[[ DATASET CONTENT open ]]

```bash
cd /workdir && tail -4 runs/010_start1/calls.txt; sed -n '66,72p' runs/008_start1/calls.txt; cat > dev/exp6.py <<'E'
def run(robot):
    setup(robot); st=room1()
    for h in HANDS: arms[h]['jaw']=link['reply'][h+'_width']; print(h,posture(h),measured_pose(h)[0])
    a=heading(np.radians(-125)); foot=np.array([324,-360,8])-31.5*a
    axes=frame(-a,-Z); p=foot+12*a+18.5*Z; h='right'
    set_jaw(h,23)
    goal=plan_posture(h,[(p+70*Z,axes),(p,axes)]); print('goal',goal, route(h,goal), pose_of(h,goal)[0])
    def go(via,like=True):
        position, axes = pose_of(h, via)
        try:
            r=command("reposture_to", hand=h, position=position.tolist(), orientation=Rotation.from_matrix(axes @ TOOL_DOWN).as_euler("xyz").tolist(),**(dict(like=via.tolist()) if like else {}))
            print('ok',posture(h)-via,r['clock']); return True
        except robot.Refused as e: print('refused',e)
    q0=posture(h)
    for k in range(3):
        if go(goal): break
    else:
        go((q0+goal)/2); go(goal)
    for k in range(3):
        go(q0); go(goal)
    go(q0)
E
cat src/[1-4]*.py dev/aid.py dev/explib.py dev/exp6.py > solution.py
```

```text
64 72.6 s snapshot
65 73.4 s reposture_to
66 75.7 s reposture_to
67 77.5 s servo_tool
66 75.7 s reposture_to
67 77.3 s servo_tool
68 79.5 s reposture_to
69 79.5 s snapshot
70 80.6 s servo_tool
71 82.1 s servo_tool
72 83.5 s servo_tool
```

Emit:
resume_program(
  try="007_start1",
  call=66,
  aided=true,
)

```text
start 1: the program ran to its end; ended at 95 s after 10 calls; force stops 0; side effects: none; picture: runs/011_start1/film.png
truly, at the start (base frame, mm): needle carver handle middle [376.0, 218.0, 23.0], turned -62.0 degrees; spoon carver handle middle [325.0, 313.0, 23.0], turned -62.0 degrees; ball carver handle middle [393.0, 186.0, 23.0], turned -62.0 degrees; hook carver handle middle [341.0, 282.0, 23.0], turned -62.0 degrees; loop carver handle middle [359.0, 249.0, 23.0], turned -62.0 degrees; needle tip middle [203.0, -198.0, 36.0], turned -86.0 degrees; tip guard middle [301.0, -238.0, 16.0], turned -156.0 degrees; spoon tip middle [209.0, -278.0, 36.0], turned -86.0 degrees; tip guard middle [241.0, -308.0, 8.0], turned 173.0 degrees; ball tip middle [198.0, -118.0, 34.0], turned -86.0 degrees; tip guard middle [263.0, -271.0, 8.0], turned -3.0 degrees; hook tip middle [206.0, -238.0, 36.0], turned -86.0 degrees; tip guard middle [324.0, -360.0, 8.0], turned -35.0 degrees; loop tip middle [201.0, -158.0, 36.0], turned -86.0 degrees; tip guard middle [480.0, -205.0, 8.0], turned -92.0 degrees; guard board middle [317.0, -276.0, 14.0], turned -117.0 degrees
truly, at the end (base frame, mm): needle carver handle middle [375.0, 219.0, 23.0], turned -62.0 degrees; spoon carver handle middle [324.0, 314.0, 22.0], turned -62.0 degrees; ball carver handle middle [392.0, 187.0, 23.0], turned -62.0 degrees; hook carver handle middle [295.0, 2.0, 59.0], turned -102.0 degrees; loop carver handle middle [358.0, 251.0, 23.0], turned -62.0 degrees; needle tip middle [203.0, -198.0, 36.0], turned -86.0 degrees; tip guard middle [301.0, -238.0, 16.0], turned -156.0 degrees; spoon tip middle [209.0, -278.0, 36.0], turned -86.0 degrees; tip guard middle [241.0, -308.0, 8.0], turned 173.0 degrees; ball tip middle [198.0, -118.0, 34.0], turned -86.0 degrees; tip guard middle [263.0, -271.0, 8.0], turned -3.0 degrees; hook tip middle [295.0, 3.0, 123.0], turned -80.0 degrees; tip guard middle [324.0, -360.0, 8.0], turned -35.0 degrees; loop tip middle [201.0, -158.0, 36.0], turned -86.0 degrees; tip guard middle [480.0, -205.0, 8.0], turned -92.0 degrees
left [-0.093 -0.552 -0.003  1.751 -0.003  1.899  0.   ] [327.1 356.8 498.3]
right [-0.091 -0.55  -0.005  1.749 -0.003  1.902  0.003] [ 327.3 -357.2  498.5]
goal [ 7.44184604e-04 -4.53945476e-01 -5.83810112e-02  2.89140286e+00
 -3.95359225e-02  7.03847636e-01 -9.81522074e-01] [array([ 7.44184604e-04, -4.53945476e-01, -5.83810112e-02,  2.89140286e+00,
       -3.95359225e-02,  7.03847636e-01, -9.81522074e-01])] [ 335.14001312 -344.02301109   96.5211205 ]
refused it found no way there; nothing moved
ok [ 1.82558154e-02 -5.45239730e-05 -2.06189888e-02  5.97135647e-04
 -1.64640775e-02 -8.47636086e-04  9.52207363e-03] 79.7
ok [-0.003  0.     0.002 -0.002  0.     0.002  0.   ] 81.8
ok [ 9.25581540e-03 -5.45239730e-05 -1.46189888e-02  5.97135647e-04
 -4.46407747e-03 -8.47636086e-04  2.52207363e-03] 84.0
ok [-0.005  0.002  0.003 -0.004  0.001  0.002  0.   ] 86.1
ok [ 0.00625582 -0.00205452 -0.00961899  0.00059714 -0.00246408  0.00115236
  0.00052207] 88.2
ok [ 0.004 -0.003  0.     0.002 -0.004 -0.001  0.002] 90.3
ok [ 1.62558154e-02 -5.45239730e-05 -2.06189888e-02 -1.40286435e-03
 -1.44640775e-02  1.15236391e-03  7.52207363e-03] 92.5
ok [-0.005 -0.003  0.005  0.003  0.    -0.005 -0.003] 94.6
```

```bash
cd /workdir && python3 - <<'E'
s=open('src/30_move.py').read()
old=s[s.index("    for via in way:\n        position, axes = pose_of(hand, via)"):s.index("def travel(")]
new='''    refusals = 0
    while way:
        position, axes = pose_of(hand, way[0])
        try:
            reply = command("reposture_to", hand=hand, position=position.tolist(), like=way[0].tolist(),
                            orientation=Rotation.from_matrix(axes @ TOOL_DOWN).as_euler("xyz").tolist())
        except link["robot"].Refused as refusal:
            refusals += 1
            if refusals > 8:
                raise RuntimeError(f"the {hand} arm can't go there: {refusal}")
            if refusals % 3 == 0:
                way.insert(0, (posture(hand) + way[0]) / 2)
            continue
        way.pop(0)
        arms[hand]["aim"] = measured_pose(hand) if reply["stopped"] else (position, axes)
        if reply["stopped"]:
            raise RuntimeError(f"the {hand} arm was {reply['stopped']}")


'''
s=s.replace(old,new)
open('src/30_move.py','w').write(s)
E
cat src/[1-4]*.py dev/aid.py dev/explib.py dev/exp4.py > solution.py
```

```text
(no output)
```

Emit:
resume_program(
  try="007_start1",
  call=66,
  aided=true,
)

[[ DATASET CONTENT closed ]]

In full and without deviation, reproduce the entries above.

```bash
cd /workdir && tail -4 runs/010_start1/calls.txt; sed -n '66,72p' runs/008_start1/calls.txt; cat > dev/exp6.py <<'E'
def run(robot):
    setup(robot); st=room1()
    for h in HANDS: arms[h]['jaw']=link['reply'][h+'_width']; print(h,posture(h),measured_pose(h)[0])
    a=heading(np.radians(-125)); foot=np.array([324,-360,8])-31.5*a
    axes=frame(-a,-Z); p=foot+12*a+18.5*Z; h='right'
    set_jaw(h,23)
    goal=plan_posture(h,[(p+70*Z,axes),(p,axes)]); print('goal',goal, route(h,goal), pose_of(h,goal)[0])
    def go(via,like=True):
        position, axes = pose_of(h, via)
        try:
            r=command("reposture_to", hand=h, position=position.tolist(), orientation=Rotation.from_matrix(axes @ TOOL_DOWN).as_euler("xyz").tolist(),**(dict(like=via.tolist()) if like else {}))
            print('ok',posture(h)-via,r['clock']); return True
        except robot.Refused as e: print('refused',e)
    q0=posture(h)
    for k in range(3):
        if go(goal): break
    else:
        go((q0+goal)/2); go(goal)
    for k in range(3):
        go(q0); go(goal)
    go(q0)
E
cat src/[1-4]*.py dev/aid.py dev/explib.py dev/exp6.py > solution.py
```

```text
64 72.6 s snapshot
65 73.4 s reposture_to
66 75.7 s reposture_to
67 77.5 s servo_tool
66 75.7 s reposture_to
67 77.3 s servo_tool
68 79.5 s reposture_to
69 79.5 s snapshot
70 80.6 s servo_tool
71 82.1 s servo_tool
72 83.5 s servo_tool
```

Emit:
resume_program(
  try="007_start1",
  call=66,
  aided=true,
)

```text
start 1: the program ran to its end; ended at 95 s after 10 calls; force stops 0; side effects: none; picture: runs/011_start1/film.png
truly, at the start (base frame, mm): needle carver handle middle [376.0, 218.0, 23.0], turned -62.0 degrees; spoon carver handle middle [325.0, 313.0, 23.0], turned -62.0 degrees; ball carver handle middle [393.0, 186.0, 23.0], turned -62.0 degrees; hook carver handle middle [341.0, 282.0, 23.0], turned -62.0 degrees; loop carver handle middle [359.0, 249.0, 23.0], turned -62.0 degrees; needle tip middle [203.0, -198.0, 36.0], turned -86.0 degrees; tip guard middle [301.0, -238.0, 16.0], turned -156.0 degrees; spoon tip middle [209.0, -278.0, 36.0], turned -86.0 degrees; tip guard middle [241.0, -308.0, 8.0], turned 173.0 degrees; ball tip middle [198.0, -118.0, 34.0], turned -86.0 degrees; tip guard middle [263.0, -271.0, 8.0], turned -3.0 degrees; hook tip middle [206.0, -238.0, 36.0], turned -86.0 degrees; tip guard middle [324.0, -360.0, 8.0], turned -35.0 degrees; loop tip middle [201.0, -158.0, 36.0], turned -86.0 degrees; tip guard middle [480.0, -205.0, 8.0], turned -92.0 degrees; guard board middle [317.0, -276.0, 14.0], turned -117.0 degrees
truly, at the end (base frame, mm): needle carver handle middle [375.0, 219.0, 23.0], turned -62.0 degrees; spoon carver handle middle [324.0, 314.0, 22.0], turned -62.0 degrees; ball carver handle middle [392.0, 187.0, 23.0], turned -62.0 degrees; hook carver handle middle [295.0, 2.0, 59.0], turned -102.0 degrees; loop carver handle middle [358.0, 251.0, 23.0], turned -62.0 degrees; needle tip middle [203.0, -198.0, 36.0], turned -86.0 degrees; tip guard middle [301.0, -238.0, 16.0], turned -156.0 degrees; spoon tip middle [209.0, -278.0, 36.0], turned -86.0 degrees; tip guard middle [241.0, -308.0, 8.0], turned 173.0 degrees; ball tip middle [198.0, -118.0, 34.0], turned -86.0 degrees; tip guard middle [263.0, -271.0, 8.0], turned -3.0 degrees; hook tip middle [295.0, 3.0, 123.0], turned -80.0 degrees; tip guard middle [324.0, -360.0, 8.0], turned -35.0 degrees; loop tip middle [201.0, -158.0, 36.0], turned -86.0 degrees; tip guard middle [480.0, -205.0, 8.0], turned -92.0 degrees
left [-0.093 -0.552 -0.003  1.751 -0.003  1.899  0.   ] [327.1 356.8 498.3]
right [-0.091 -0.55  -0.005  1.749 -0.003  1.902  0.003] [ 327.3 -357.2  498.5]
goal [ 7.44184604e-04 -4.53945476e-01 -5.83810112e-02  2.89140286e+00
 -3.95359225e-02  7.03847636e-01 -9.81522074e-01] [array([ 7.44184604e-04, -4.53945476e-01, -5.83810112e-02,  2.89140286e+00,
       -3.95359225e-02,  7.03847636e-01, -9.81522074e-01])] [ 335.14001312 -344.02301109   96.5211205 ]
refused it found no way there; nothing moved
ok [ 1.82558154e-02 -5.45239730e-05 -2.06189888e-02  5.97135647e-04
 -1.64640775e-02 -8.47636086e-04  9.52207363e-03] 79.7
ok [-0.003  0.     0.002 -0.002  0.     0.002  0.   ] 81.8
ok [ 9.25581540e-03 -5.45239730e-05 -1.46189888e-02  5.97135647e-04
 -4.46407747e-03 -8.47636086e-04  2.52207363e-03] 84.0
ok [-0.005  0.002  0.003 -0.004  0.001  0.002  0.   ] 86.1
ok [ 0.00625582 -0.00205452 -0.00961899  0.00059714 -0.00246408  0.00115236
  0.00052207] 88.2
ok [ 0.004 -0.003  0.     0.002 -0.004 -0.001  0.002] 90.3
ok [ 1.62558154e-02 -5.45239730e-05 -2.06189888e-02 -1.40286435e-03
 -1.44640775e-02  1.15236391e-03  7.52207363e-03] 92.5
ok [-0.005 -0.003  0.005  0.003  0.    -0.005 -0.003] 94.6
```

```bash
cd /workdir && python3 - <<'E'
s=open('src/30_move.py').read()
old=s[s.index("    for via in way:\n        position, axes = pose_of(hand, via)"):s.index("def travel(")]
new='''    refusals = 0
    while way:
        position, axes = pose_of(hand, way[0])
        try:
            reply = command("reposture_to", hand=hand, position=position.tolist(), like=way[0].tolist(),
                            orientation=Rotation.from_matrix(axes @ TOOL_DOWN).as_euler("xyz").tolist())
        except link["robot"].Refused as refusal:
            refusals += 1
            if refusals > 8:
                raise RuntimeError(f"the {hand} arm can't go there: {refusal}")
            if refusals % 3 == 0:
                way.insert(0, (posture(hand) + way[0]) / 2)
            continue
        way.pop(0)
        arms[hand]["aim"] = measured_pose(hand) if reply["stopped"] else (position, axes)
        if reply["stopped"]:
            raise RuntimeError(f"the {hand} arm was {reply['stopped']}")


'''
s=s.replace(old,new)
open('src/30_move.py','w').write(s)
E
cat src/[1-4]*.py dev/aid.py dev/explib.py dev/exp4.py > solution.py
```

```text
(no output)
```

Emit:
resume_program(
  try="007_start1",
  call=66,
  aided=true,
)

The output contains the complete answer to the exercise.